Teresa recalls that night she talked to Blake, now 10, at Athens-Limestone Hospital, the cut on his head swathed in bandages. He described how his grandparents, whom the children called Meme and Papa, and his great uncle Kenneth shielded them with their bodies.
“He said, ‘Papa and Uncle Kenneth ran into the house. Meme was trying to get us into the room where the washing machine was,’” Teresa said. Blake was the first one to lie on the floor, followed by Katie and Savannah, with the adults on top. “He said, ‘Then the floor was gone. I was holding on to grass. I looked around and the house was gone.’”
Teresa later learned Kenneth, who was still in recovery from a triple heart bypass in October 2010, immediately began rounding up the children to get them out of the torrential rain. Blake was nearby in the grass. Katie walked up from the back of the property, bruised but otherwise unharmed. Savannah lay near her Meme, who was beneath a portion of a wall.

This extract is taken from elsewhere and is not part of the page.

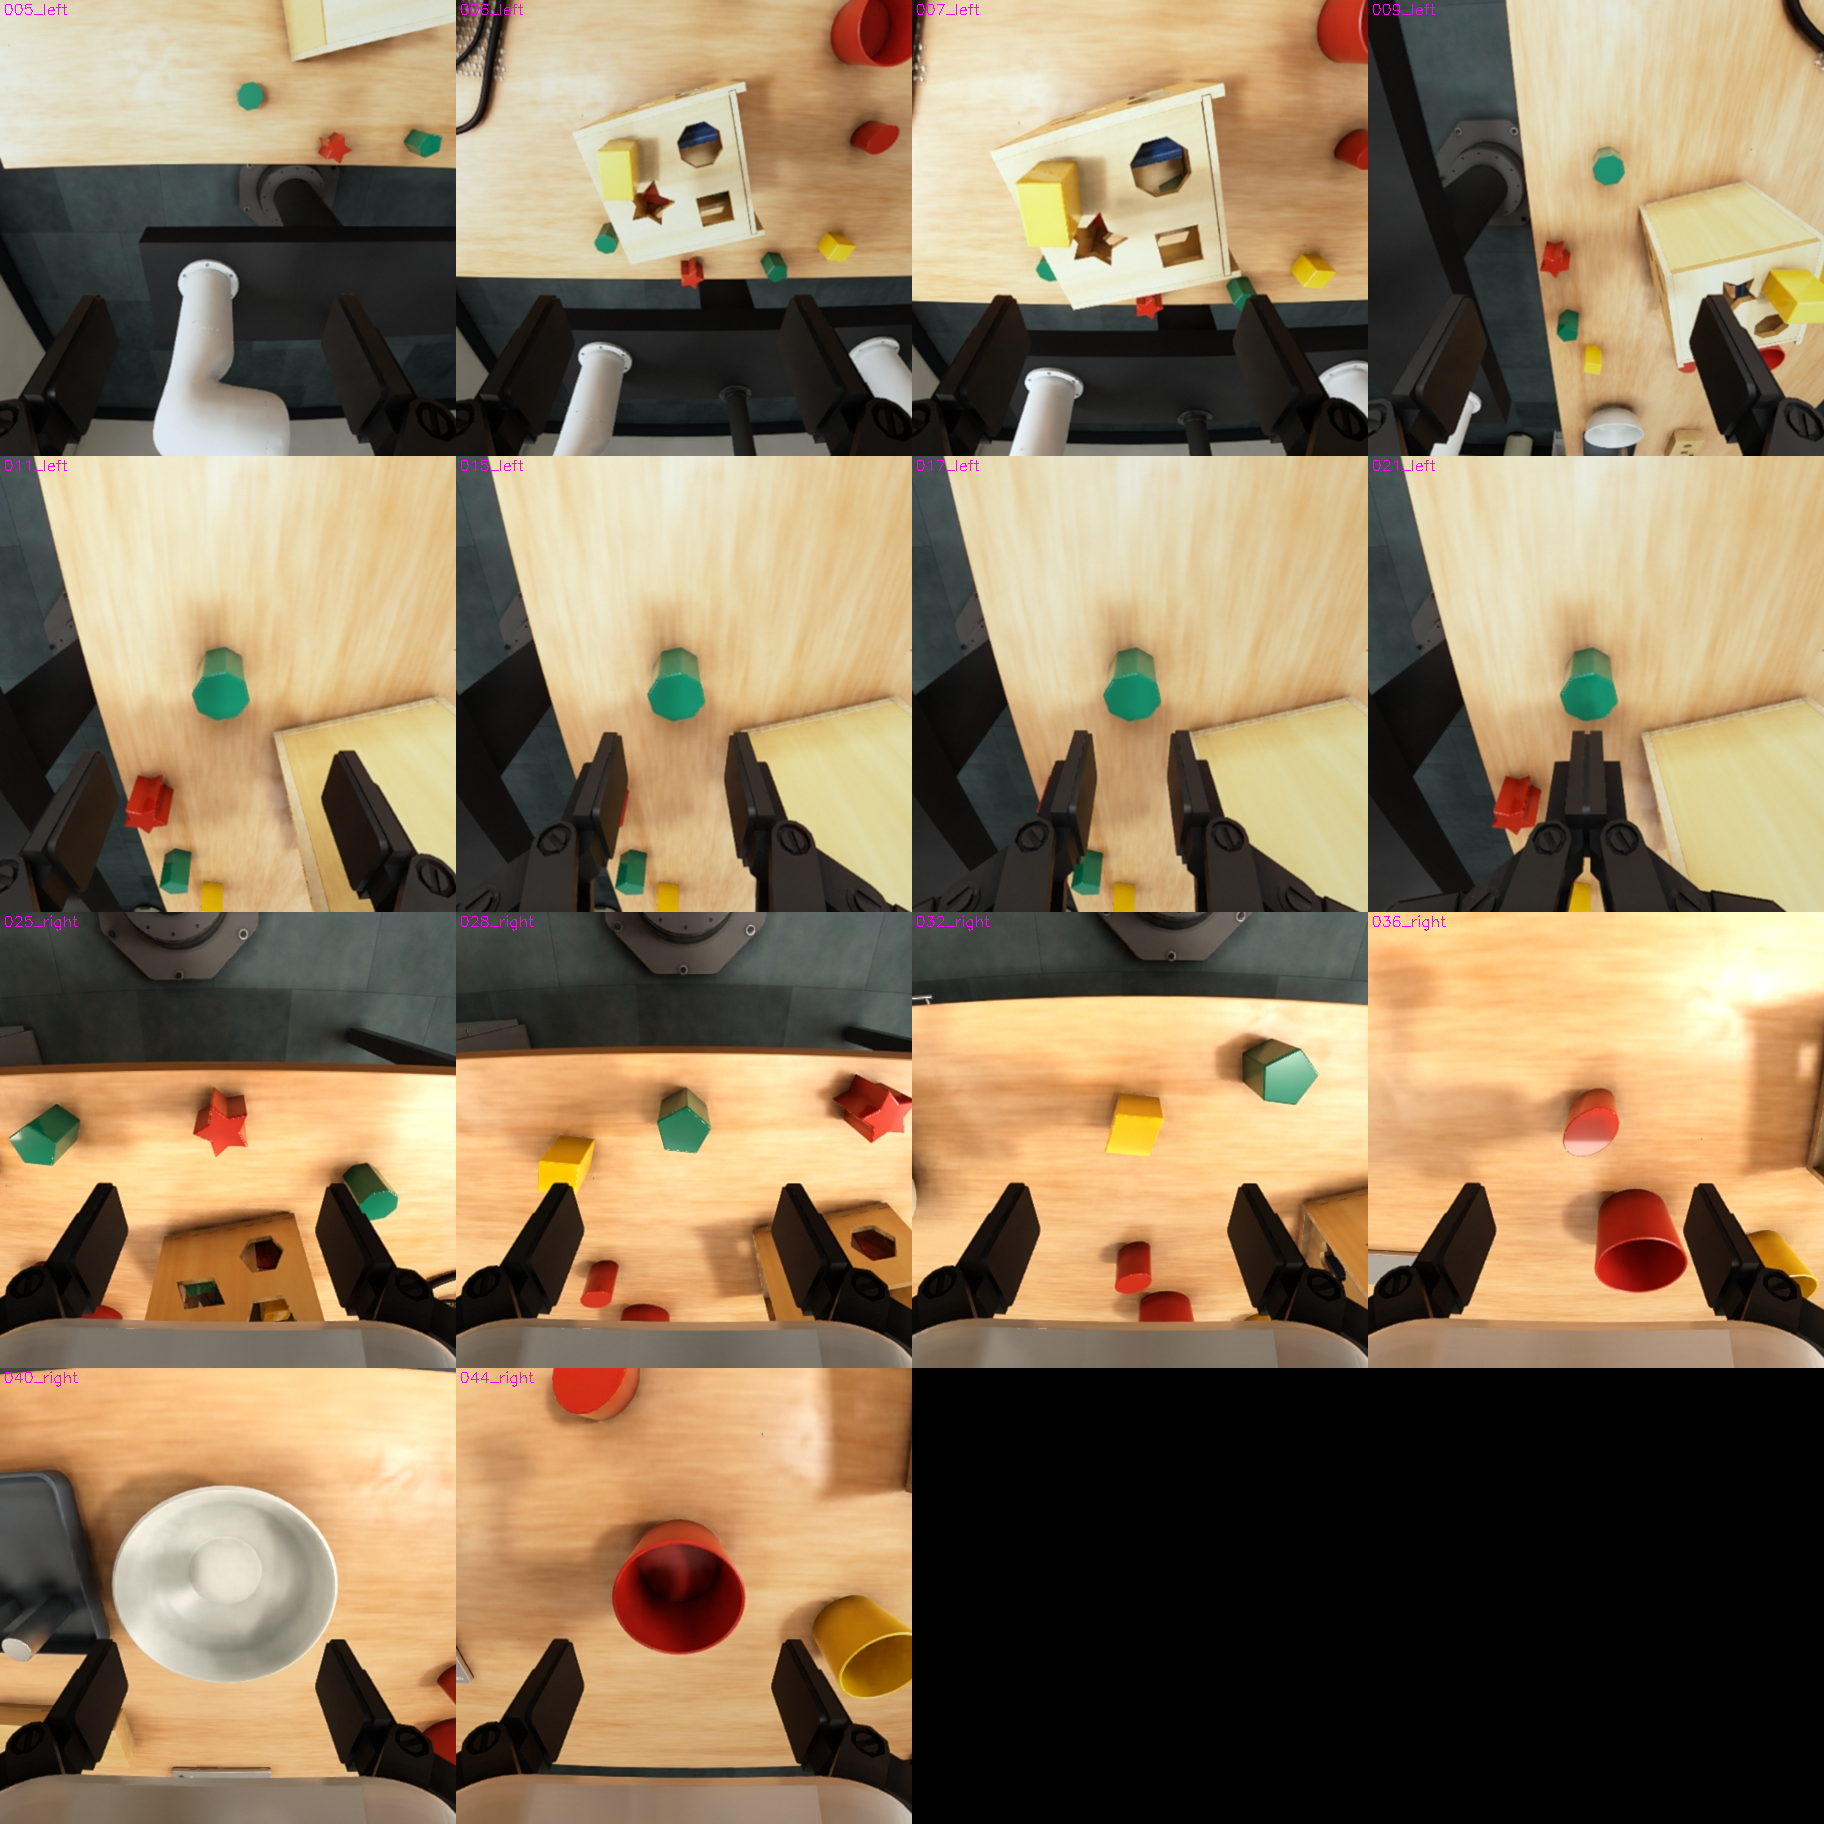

Savannah was facedown in the mud and Kenneth was worried she could drown in the heavy rain. But because of her injuries — a broken pelvis and leg and a ruptured spleen — Savannah kicked and bit when Kenneth and Blake reached her.
Finally, Kenneth got the three children to the shelter of the overturned 18-wheeler Glen drove for work and kept in the back yard.
No one realized at the time how seriously injured Kenneth was. He suffered a broken back and a punctured lung, as well as more minor injuries.
Kenneth had only been at the house by chance, Teresa said. He was given the green light from doctors to resume driving following his surgery just days before and he was taking a drive from his home in Courtland. As the weather worsened, he stopped at the home of his sister Janice to wait until the storm passed.
“Can you imagine if he hadn’t been here?” Janice asked, with a shake of her head.
Today, the children are thriving. They live with their mother, Vanessa, and their wounds have healed.
The emotional scars are less obvious and will take time to heal, Teresa said. All have undergone counseling for the trauma they endured.
At the first of May, Janice’s and Glen’s children received a deed in the mail for the Rosie Road property that had been paid in full.
In June, Teresa agreed to take Aunt Janice’s place organizing crafts at Vacation Bible School at New Hope Baptist Church, although she admits she’s not as “crafty” as Janice.
In December, the children were showered with gifts, as if to distract them from the fact that Meme and Papa were not there.
In March, Teresa was driving along U.S. 31 when she spotted a white Toyota Corolla coming from Rosie Road.
“Aunt Janice!” she thought. She quickly turned off and pulled alongside the car to say hello. But when she rolled down the car window, the other driver stared back in confusion.
In that split second, Teresa’s brain triggered the memory. It happens from time to time and, each time, the recollection is a shock.
Often, Teresa visits the land now grown over with weeds and sees a church steeple over the tree line.
Bethel Freewill Baptist Church has a new building after losing its sanctuary in the storms.
Some day, perhaps a new home will be built on the Rosie Road property and another family will live there.
Some day, the pain of losing Janice and Glen Riddle will ease to a dull ache with the salve of happy memories.
Until then, Teresa wanders the property, picking up a plastic dog and Glen’s insulin tester, picking up pieces of her loved ones’ lives.